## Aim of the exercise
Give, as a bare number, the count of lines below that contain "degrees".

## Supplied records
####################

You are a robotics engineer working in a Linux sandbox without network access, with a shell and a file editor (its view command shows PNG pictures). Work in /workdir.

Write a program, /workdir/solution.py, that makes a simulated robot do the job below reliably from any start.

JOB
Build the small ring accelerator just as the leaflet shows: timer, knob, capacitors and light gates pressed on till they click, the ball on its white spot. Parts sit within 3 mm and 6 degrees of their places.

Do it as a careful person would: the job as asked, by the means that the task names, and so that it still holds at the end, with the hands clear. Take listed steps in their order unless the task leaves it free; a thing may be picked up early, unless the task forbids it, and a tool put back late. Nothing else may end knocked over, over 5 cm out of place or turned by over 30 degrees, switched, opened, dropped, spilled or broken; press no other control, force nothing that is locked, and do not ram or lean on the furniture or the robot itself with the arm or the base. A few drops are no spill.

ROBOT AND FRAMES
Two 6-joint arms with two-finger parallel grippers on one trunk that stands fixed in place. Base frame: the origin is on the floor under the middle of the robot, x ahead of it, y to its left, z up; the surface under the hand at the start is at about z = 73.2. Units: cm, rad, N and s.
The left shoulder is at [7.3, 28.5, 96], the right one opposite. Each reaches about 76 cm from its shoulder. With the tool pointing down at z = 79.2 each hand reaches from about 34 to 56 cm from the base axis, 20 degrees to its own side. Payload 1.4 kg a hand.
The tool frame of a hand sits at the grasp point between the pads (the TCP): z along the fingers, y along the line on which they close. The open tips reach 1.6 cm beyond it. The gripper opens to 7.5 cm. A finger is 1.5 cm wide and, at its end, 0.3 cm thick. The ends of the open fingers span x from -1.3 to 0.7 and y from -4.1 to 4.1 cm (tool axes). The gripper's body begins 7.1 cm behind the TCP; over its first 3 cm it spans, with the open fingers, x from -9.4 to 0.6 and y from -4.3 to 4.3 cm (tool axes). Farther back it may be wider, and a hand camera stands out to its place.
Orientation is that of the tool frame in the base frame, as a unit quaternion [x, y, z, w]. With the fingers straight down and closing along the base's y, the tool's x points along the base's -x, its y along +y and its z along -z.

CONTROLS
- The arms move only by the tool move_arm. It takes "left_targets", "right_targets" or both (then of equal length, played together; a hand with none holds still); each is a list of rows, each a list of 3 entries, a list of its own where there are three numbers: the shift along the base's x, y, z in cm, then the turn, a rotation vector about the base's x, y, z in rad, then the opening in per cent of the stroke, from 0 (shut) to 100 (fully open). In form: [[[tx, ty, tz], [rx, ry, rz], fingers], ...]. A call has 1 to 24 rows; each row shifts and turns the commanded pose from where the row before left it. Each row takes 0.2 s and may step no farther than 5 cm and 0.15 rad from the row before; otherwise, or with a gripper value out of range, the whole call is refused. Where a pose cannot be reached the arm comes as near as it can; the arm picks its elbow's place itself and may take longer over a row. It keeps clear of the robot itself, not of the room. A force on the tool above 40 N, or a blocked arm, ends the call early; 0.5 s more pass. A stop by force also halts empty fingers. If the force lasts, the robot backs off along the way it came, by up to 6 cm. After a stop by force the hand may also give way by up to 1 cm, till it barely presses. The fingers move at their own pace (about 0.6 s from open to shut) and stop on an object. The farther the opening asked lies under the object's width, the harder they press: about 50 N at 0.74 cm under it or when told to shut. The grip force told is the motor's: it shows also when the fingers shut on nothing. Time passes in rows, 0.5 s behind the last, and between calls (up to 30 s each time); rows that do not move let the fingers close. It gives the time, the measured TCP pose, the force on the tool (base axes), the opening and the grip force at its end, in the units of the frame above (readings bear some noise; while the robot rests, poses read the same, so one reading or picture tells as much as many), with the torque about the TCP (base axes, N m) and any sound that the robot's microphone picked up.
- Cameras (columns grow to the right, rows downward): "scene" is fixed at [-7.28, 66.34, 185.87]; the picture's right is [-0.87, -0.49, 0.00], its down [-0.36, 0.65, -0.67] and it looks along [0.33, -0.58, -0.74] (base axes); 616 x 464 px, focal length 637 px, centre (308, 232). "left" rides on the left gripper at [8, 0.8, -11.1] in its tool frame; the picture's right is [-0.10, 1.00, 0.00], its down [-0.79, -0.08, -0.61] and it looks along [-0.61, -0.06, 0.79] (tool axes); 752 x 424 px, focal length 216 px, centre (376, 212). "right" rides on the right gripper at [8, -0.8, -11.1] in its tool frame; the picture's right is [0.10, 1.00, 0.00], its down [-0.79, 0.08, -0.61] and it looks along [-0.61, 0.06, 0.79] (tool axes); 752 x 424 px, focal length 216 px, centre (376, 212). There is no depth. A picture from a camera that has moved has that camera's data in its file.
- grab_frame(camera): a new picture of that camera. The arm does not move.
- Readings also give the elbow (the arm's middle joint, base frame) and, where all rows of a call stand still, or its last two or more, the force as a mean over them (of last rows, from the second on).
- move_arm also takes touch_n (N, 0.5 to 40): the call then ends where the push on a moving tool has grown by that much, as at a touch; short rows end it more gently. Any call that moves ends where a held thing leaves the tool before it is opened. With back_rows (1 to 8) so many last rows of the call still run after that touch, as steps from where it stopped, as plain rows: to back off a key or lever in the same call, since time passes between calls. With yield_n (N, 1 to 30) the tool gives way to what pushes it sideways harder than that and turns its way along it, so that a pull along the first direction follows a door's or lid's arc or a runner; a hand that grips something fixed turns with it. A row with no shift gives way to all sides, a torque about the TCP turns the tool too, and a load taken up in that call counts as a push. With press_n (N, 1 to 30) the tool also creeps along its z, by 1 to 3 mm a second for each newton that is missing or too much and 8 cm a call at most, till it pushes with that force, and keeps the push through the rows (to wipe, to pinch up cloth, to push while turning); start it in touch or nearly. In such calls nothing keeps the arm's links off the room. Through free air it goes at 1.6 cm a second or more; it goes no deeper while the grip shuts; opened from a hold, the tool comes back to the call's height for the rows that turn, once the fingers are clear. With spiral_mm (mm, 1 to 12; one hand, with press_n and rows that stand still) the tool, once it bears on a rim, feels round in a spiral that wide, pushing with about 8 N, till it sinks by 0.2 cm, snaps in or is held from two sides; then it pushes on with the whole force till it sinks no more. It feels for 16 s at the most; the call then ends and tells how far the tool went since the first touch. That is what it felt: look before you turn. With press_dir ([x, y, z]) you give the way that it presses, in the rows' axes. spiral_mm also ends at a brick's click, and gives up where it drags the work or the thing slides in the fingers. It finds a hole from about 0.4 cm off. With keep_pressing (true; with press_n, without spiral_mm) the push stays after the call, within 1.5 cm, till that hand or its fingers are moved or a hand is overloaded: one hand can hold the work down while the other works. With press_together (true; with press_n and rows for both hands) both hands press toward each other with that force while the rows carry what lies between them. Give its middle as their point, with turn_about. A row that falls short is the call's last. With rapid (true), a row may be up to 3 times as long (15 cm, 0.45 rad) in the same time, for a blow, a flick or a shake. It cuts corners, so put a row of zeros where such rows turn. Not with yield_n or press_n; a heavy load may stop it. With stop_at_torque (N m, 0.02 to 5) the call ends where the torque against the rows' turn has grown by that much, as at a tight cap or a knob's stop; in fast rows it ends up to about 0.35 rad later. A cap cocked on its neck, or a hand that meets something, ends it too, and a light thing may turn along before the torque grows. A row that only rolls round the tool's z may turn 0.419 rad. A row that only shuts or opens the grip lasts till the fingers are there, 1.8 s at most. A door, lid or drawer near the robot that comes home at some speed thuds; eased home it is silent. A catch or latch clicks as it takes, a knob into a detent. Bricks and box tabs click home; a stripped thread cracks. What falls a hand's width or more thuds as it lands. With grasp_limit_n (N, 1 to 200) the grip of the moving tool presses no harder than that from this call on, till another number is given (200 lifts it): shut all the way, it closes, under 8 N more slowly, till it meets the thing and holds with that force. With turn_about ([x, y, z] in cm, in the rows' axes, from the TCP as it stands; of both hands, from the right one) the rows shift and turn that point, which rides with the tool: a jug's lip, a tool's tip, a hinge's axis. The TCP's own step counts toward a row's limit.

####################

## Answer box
3